The letter, among hundreds of others, is a thank-you note, from a beneficiary of the Survivor Mitzvah Project, a charity founded by actress and director Zane Buzby that distributes money to impoverished Eastern European survivors of the Holocaust. On Friday, designated Holocaust Remembrance Day, Buzby talked about her life in Hollywood and her new work.

Buzby was born in New York City to Jewish parents who were first-generation Americans. She came to Los Angeles in 1978 as the singer in a rock 'n' roll band and was quickly cast in a role as Jade East, a wild-haired, pill-popping groupie, in "Cheech and Chong's Up in Smoke." Then came a series of comedies, such as "National Lampoon's Class Reunion" and "This Is Spinal Tap." In the 1980s, she took up directing television sitcoms.

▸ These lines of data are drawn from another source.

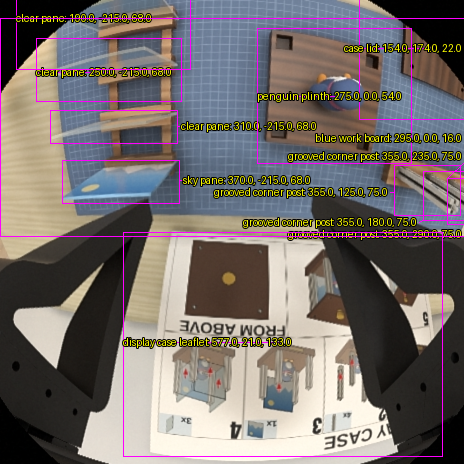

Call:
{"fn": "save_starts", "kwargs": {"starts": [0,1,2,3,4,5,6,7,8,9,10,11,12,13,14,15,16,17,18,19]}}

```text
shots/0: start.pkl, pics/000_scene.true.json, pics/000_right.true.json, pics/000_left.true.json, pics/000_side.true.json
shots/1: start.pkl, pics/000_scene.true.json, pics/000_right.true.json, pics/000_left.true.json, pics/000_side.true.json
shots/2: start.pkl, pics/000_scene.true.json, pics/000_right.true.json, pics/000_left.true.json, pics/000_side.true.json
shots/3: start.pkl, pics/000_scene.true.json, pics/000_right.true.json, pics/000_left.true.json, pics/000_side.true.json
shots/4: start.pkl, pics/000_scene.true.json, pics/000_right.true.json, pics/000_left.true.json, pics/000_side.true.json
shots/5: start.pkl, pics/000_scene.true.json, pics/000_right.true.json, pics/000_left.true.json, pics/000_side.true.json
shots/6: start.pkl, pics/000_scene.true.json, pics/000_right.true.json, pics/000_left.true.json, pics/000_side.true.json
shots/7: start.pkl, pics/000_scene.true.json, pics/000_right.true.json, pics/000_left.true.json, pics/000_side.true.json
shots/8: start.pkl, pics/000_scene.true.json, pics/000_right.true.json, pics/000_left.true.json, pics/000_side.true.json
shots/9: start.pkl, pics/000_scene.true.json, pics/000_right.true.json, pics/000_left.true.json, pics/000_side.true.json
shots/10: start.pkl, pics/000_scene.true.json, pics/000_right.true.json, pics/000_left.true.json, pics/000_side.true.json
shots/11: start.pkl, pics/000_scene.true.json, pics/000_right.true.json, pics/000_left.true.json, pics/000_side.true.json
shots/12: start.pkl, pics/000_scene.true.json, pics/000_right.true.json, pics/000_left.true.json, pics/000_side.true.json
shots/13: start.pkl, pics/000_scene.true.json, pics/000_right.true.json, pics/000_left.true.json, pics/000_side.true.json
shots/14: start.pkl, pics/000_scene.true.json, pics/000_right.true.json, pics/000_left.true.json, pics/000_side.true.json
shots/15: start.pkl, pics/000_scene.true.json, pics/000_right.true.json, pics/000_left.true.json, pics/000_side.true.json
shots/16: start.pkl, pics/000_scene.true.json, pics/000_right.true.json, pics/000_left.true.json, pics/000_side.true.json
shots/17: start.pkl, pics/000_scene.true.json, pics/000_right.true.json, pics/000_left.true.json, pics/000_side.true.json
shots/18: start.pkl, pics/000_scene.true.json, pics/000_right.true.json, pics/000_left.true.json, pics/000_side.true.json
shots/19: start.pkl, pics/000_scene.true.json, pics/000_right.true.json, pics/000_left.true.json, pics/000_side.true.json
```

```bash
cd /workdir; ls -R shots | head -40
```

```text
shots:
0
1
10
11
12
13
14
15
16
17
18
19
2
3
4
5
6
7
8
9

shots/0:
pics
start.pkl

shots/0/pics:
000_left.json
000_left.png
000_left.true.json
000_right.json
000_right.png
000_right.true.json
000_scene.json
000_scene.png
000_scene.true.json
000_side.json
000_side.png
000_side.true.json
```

Buzby, who is vague about her age, has long, curly auburn hair that flows loosely around her face in a style that isn't too different from the one she wore 30 years ago. She speaks quickly and passionately, constantly leaning forward and gesturing with her hands.

The project started seven years ago when Buzby went to Eastern Europe to visit her grandmother's hometown, which she thought was in Lithuania but turned out to be in Belarus.

As she rearranged her plans and waited for a new visa, she met a language professor who gave her a list of eight Holocaust survivors living in Belarus and asked her to visit them.

"They're lonely, they're forgotten," he told her.

At the first home, she found a man digging for potatoes in the field behind his small house. He hoped he could get them all dug up before winter set in.

"That's all they eat," Buzby said. "No nutrition."

Back home, she couldn't stop thinking about winter. "How are they going to make it?" she thought.

Her first gift was simple. She took eight $20 bills, folded each inside some heart-shaped paper and mailed them to the people she'd met.